Inorganic polyphosphate, also known as polyP, is made up of a long chain of phosphate molecules, which are common in the cell. The fact that it may act as a chaperone while not being a protein, in addition to its demonstrated ancient origins, makes it a tempting candidate for a crucial molecule in the development of life.
Jakob said the research interest came from an observation made by researchers in the lab: when cells were exposed to stress, they became starved for ATP, the high-energy molecule needed to create polyP.
Further experiments compared bacteria that were able to produce polyP to bacteria that couldn’t, and examined proteins in solutions exposed to polyP with proteins not exposed to polyP. The results showed that proteins exposed to polyP reacted to stress much better than proteins that were not exposed, which quickly unfolded and became useless.
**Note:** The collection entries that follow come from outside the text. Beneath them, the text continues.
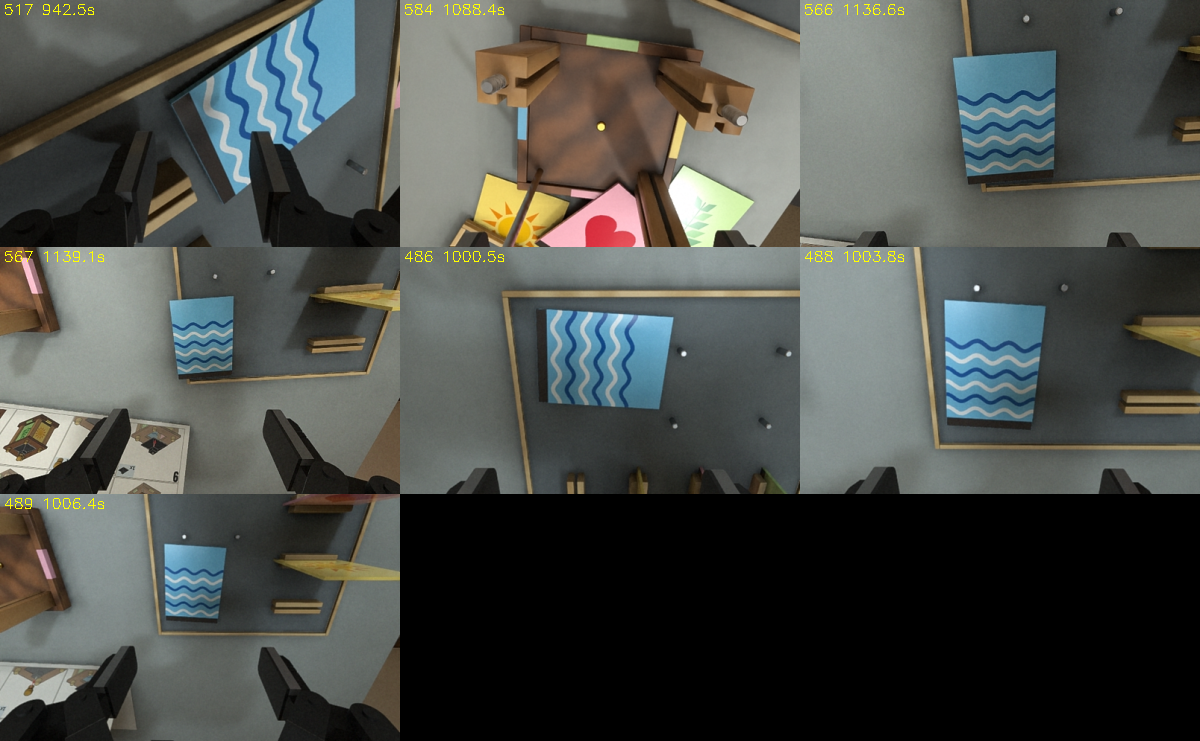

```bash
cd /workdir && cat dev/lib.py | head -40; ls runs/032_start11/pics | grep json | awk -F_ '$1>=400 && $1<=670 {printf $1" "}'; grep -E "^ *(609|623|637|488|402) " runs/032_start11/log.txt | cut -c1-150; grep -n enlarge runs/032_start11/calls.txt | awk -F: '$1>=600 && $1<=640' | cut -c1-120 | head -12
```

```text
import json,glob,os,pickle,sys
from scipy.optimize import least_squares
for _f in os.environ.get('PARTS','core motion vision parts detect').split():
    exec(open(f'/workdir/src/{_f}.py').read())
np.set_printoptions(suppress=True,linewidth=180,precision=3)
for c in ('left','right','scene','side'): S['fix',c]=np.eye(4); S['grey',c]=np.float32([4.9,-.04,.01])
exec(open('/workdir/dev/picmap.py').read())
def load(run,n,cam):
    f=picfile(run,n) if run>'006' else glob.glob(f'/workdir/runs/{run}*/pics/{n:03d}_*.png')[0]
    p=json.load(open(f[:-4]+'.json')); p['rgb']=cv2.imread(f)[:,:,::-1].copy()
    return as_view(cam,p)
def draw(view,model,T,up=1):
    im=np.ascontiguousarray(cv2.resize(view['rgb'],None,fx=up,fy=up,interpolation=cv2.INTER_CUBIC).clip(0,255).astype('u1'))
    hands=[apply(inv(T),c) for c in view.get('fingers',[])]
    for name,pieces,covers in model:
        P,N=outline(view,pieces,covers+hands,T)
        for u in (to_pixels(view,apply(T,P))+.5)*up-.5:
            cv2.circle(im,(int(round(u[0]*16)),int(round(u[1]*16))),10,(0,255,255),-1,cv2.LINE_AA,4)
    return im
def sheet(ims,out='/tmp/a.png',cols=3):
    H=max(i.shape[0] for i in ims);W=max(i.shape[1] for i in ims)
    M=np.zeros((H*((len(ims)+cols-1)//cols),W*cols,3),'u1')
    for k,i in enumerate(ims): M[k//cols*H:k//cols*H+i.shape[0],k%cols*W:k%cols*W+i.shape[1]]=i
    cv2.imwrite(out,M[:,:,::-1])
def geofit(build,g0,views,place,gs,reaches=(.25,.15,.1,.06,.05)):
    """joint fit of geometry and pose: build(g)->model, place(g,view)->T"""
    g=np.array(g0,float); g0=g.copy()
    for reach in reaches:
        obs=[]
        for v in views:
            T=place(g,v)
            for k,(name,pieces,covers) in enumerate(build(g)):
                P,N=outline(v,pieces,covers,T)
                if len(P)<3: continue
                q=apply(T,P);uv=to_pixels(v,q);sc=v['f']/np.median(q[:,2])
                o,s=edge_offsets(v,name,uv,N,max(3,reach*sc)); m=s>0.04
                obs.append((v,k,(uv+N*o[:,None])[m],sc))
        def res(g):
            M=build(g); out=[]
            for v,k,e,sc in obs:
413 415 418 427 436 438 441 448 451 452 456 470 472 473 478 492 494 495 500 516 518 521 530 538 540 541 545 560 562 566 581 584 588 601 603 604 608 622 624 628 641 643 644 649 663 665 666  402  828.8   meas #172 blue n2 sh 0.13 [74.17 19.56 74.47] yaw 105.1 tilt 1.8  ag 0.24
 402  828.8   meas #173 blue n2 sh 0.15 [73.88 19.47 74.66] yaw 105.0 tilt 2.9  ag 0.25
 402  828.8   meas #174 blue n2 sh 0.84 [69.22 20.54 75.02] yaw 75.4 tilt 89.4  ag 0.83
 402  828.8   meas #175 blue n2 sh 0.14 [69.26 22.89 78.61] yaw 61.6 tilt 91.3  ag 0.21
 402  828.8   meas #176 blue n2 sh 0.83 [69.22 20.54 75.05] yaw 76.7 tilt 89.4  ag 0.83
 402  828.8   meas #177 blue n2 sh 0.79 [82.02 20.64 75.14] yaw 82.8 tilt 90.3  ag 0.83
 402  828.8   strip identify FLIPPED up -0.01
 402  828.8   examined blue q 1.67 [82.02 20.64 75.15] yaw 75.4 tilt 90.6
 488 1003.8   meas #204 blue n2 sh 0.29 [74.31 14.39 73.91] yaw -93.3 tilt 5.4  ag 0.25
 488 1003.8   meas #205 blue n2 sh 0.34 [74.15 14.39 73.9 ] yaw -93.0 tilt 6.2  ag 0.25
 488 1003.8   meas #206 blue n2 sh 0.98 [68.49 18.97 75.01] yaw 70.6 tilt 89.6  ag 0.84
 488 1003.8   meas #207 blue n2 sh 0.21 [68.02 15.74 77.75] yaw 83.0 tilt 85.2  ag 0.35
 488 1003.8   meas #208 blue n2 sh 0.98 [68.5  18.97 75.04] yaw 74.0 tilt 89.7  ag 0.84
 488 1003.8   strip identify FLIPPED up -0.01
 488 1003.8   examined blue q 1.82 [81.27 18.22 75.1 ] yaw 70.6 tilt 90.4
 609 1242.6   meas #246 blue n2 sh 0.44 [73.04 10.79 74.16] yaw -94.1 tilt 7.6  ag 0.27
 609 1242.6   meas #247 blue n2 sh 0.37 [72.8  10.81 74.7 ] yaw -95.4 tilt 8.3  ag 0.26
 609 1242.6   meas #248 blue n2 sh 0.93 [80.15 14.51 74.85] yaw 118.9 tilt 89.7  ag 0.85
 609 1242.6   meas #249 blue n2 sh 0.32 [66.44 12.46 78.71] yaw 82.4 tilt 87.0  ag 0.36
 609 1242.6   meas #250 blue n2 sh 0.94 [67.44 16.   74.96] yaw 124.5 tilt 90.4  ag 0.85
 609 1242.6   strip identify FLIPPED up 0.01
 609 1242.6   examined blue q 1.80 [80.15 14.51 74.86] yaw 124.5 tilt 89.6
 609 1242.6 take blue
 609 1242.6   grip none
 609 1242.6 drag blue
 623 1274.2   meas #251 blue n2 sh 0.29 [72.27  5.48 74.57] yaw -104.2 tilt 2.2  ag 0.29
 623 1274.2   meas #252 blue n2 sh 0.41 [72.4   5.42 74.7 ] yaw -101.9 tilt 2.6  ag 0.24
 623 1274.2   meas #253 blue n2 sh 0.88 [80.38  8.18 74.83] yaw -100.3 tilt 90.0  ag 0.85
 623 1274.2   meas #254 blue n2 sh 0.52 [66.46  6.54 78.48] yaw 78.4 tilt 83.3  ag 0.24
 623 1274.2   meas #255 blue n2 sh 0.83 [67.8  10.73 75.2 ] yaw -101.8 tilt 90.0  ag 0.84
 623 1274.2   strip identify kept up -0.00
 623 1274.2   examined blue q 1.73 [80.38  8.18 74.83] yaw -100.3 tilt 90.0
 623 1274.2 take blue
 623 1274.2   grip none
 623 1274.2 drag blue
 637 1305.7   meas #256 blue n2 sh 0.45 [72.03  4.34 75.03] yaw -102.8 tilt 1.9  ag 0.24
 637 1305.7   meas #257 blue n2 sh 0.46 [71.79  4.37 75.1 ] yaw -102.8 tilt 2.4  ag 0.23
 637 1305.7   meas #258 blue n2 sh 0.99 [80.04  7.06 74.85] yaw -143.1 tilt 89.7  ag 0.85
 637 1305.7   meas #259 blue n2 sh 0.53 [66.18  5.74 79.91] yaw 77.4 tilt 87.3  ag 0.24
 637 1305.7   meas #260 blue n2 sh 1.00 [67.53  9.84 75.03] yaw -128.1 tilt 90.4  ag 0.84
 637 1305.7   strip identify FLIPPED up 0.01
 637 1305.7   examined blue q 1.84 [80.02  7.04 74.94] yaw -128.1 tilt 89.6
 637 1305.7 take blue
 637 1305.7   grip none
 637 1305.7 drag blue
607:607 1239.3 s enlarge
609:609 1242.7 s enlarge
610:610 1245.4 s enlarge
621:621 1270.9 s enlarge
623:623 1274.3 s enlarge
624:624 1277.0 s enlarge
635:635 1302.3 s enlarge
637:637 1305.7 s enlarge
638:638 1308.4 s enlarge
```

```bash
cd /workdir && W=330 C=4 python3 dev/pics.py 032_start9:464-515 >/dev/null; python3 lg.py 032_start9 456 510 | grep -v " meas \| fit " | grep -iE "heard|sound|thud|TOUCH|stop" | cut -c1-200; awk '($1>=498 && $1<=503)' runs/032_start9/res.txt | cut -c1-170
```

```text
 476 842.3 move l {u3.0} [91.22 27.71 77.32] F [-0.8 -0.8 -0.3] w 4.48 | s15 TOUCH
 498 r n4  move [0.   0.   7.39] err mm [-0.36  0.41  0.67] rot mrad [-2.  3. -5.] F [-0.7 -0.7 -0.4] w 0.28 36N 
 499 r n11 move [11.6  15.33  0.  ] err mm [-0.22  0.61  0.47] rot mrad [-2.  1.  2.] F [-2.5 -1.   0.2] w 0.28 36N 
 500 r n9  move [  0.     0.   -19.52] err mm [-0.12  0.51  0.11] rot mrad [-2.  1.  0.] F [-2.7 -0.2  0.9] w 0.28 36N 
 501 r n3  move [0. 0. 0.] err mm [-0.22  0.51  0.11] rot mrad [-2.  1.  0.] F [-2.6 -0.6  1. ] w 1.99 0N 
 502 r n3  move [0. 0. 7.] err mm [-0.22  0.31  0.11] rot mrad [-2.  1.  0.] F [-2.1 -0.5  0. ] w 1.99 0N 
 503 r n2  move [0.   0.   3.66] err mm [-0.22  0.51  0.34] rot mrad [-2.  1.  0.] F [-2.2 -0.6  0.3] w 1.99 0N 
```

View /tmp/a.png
Based on these results, the researchers are confident that polyP acts as an important chaperone-protein replacement. It has been found in all of the organisms in which it has been tested for, and is believed to exist in all forms of life, pointing to its evolutionary significance.
Wagner said the next step is to figure out how exactly polyP works to protect proteins. Jakob emphasized that this could have clinical consequences for diseases resulting from misfolded proteins. Further understanding of protein folding and the molecules involved could potentially lead to insights in treating these diseases.